Where's Katha?

Reed Tryte reed_tryte at yahoo.com
Fri Mar 7 15:30:06 PST 2003



>>"Come on Dennis--that's weak. (It's also an
>>'explanation' that one could apply with
>>equivalent--which is to say, not
>>very much--force to young, angry campus liberals,
>>or leftists, or libertarians...)"
>>
>>- -- Luke
>
>
>Each person is different, of course, and there are no


>fixed reasons why so-and-so becomes who they become.
>But I was talking about the Young Right, primarily
>those who came of age under Reagan/Bush. And in my
>experience, many of them, as teenagers, felt
>inadequate and put-upon (by "liberals" and "liberal
>culture") and this fueled anger
>and resentment and a need to tap into state power.
>You certainly see that in Coulter.
>
>DP

I second Dennis. Both extremes of the political spectrum attract people who use politics to play out their own psychological turmoil. That's why people like David Horowitz switch so easily. As Henry Miller says in the movie Reds, "People who want to change the world usually either have no problems of their own, or lots and lots of problems." But probably because left-wing politics has so few inducements to offer these days, most of the psychos seem to be ending up on the right. (Not that we don't have a few; they just don't get to be on TV.)

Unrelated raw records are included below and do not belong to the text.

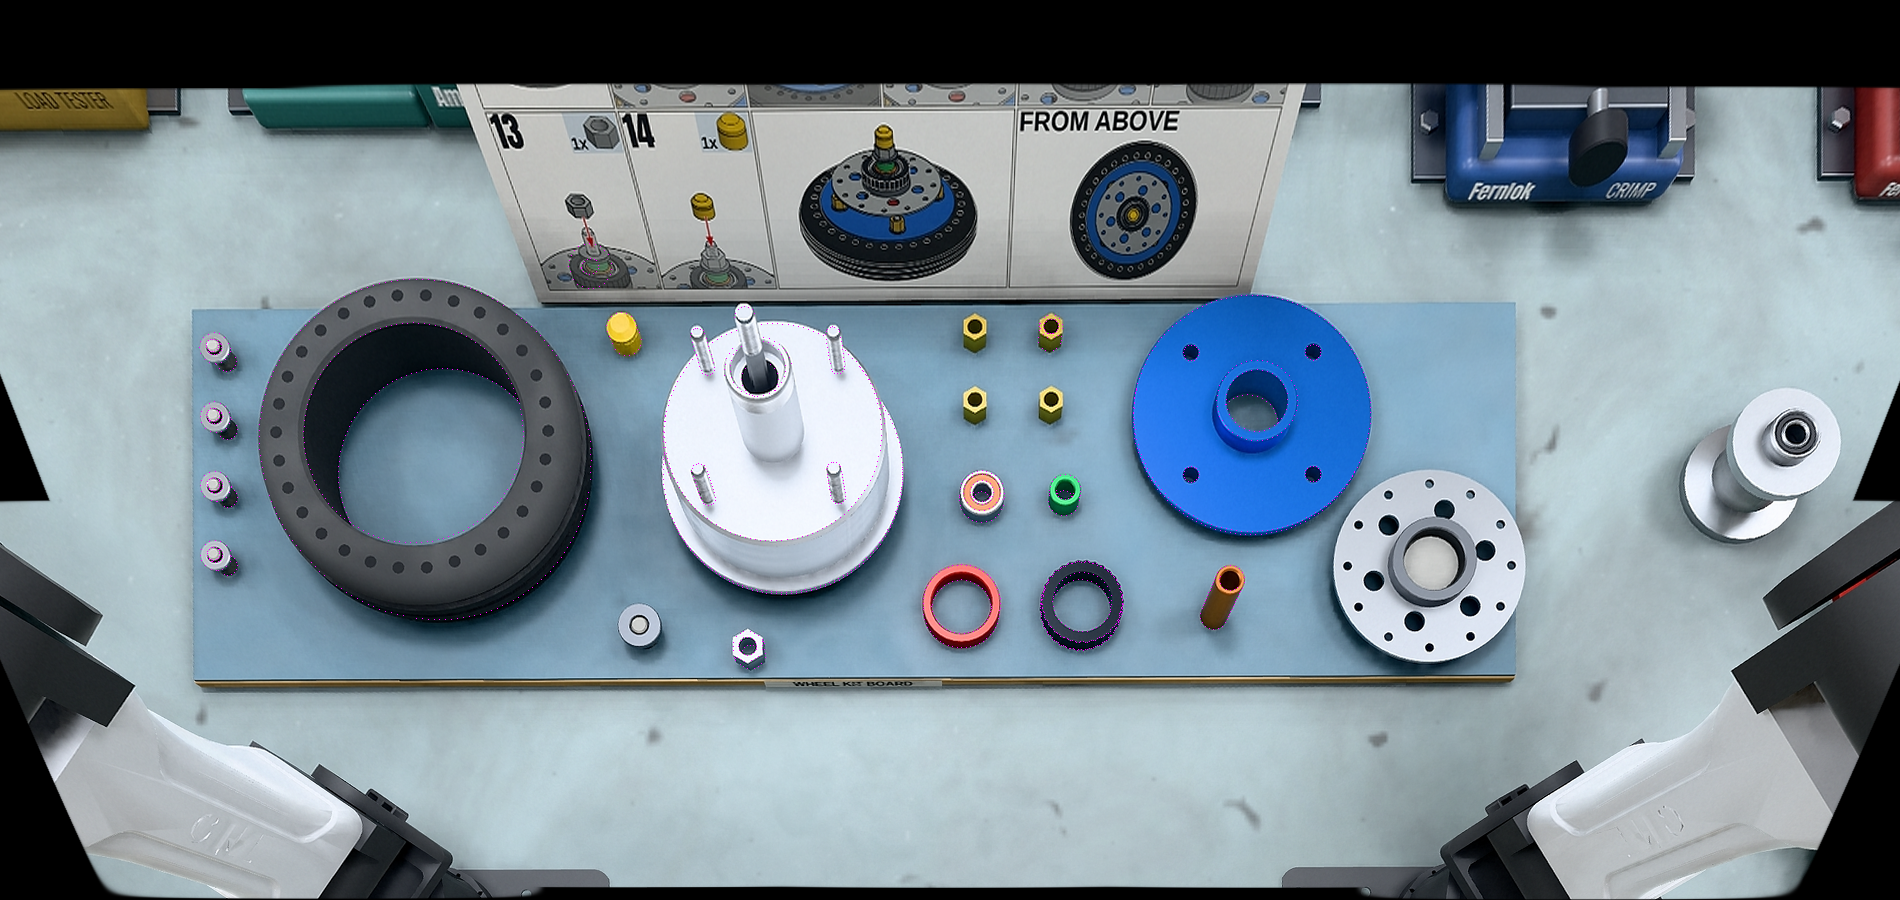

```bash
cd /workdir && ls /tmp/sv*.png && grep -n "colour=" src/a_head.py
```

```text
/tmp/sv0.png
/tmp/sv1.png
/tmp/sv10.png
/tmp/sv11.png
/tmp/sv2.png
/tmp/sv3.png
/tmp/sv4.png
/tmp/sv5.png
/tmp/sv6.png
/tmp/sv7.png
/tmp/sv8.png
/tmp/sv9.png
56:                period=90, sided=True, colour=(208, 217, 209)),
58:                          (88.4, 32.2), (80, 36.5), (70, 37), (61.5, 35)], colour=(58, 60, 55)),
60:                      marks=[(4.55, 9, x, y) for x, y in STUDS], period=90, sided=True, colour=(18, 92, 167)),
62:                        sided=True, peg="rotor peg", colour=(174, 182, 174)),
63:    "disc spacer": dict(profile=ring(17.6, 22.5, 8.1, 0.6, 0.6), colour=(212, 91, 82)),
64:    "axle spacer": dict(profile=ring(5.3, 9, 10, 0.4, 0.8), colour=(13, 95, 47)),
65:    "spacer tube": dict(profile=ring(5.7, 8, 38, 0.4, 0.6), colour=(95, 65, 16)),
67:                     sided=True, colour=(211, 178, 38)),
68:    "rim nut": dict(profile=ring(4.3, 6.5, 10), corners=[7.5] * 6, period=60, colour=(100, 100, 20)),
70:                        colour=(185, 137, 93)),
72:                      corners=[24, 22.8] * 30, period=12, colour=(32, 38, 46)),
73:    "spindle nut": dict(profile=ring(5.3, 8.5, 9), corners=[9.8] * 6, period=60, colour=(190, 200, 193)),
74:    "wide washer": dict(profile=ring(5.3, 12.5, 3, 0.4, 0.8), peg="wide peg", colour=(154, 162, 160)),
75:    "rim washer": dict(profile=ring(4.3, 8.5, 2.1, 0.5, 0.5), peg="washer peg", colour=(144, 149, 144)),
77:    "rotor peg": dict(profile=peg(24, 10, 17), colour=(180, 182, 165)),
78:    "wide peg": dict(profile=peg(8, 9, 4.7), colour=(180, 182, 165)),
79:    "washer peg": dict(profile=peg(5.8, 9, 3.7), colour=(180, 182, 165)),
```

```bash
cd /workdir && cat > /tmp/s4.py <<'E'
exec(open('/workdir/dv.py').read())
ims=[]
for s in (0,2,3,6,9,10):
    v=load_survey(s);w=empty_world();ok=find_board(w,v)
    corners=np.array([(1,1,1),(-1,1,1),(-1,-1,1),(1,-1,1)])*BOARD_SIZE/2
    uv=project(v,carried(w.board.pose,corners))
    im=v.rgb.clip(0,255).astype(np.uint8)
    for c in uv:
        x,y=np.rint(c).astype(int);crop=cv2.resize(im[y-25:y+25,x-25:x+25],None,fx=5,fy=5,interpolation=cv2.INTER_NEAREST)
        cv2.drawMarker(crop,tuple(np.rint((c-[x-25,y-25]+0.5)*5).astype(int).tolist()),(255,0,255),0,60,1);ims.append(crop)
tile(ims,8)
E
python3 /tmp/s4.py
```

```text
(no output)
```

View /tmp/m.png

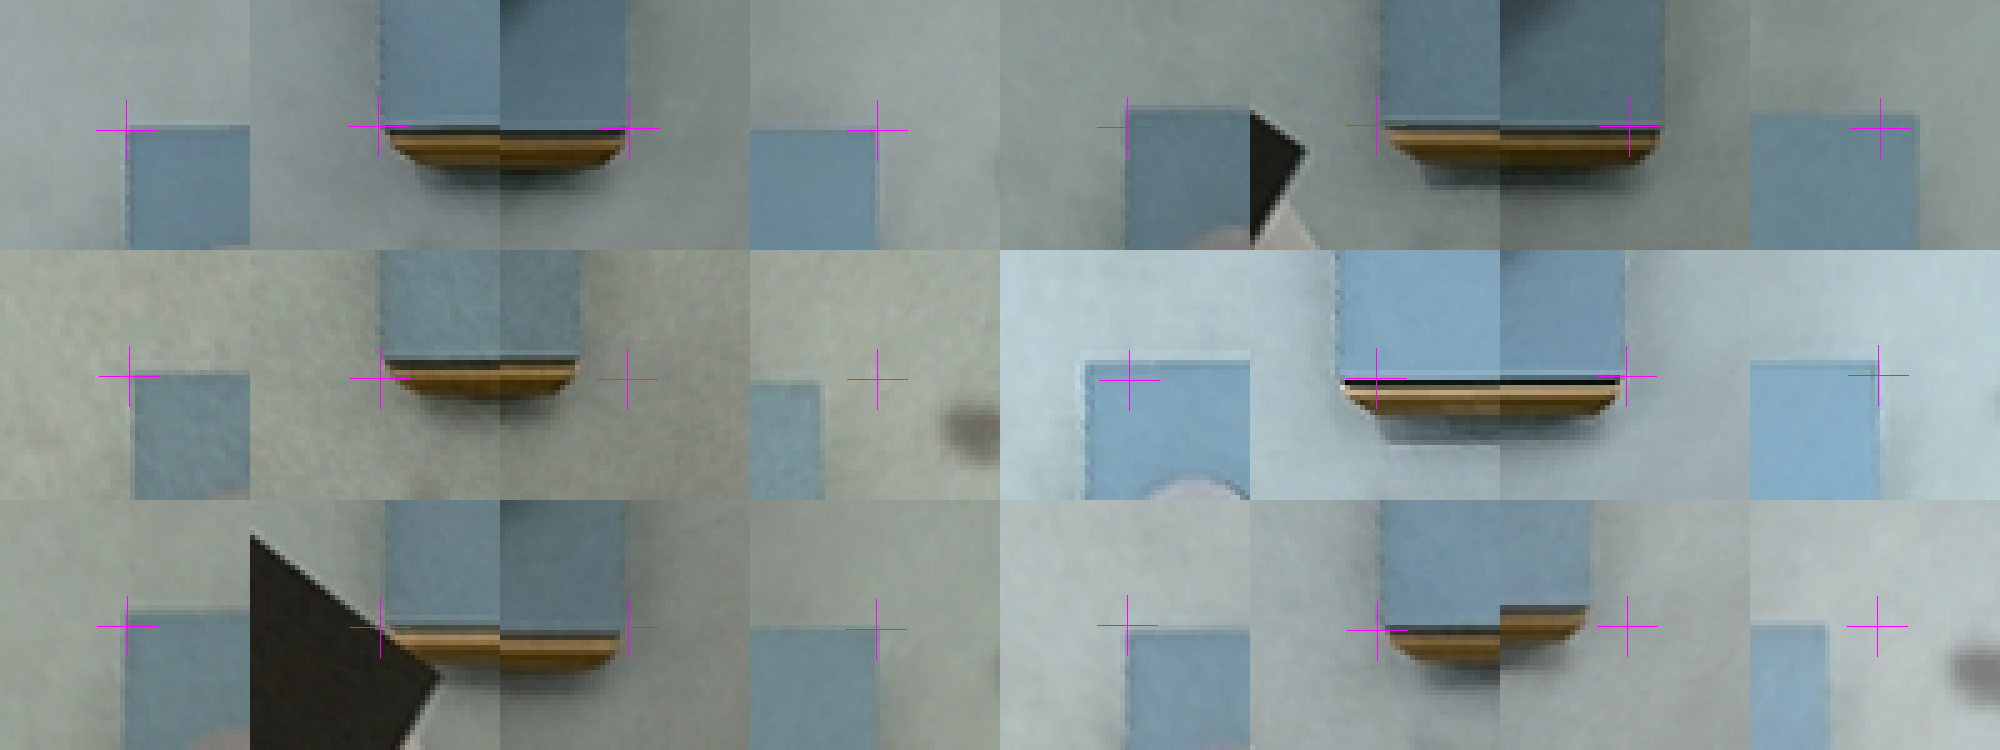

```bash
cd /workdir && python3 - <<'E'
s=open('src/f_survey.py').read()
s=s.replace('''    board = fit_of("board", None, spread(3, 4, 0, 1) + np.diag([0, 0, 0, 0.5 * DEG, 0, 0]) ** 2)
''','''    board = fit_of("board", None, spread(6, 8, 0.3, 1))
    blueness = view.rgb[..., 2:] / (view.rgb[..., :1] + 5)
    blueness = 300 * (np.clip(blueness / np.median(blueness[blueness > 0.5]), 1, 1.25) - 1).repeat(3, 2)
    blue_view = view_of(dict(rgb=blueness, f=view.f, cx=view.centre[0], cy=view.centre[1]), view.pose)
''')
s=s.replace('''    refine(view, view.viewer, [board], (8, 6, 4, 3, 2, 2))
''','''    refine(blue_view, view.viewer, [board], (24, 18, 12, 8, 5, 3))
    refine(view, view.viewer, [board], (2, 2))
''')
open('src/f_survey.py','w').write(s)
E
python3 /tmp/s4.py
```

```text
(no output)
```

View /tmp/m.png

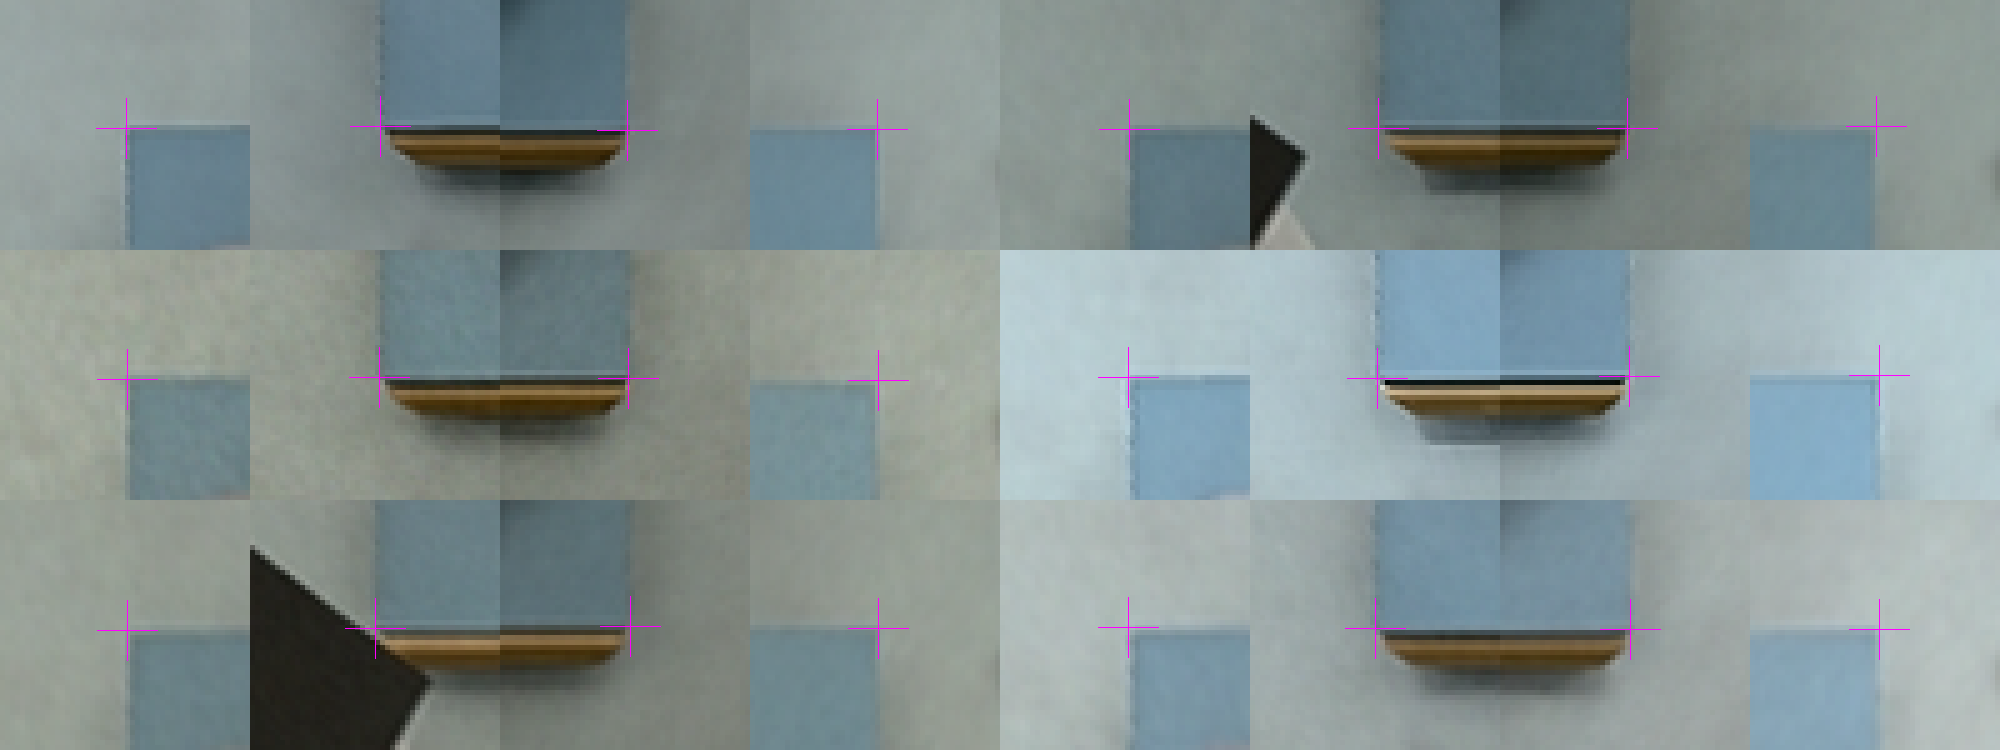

A few years ago I had several long conversations with an up and coming young conservative female pundit. She kept on talking about John F. Kennedy being conceited and how Democrats thought they were all so great. It was weird, like someone in junior high talking about the cool kids.

Interestingly, when I asked she was willing to admit that the government has funded basically all technological breakthroughs in the last 100 years. Nonetheless, she still fervently believed in free market economics.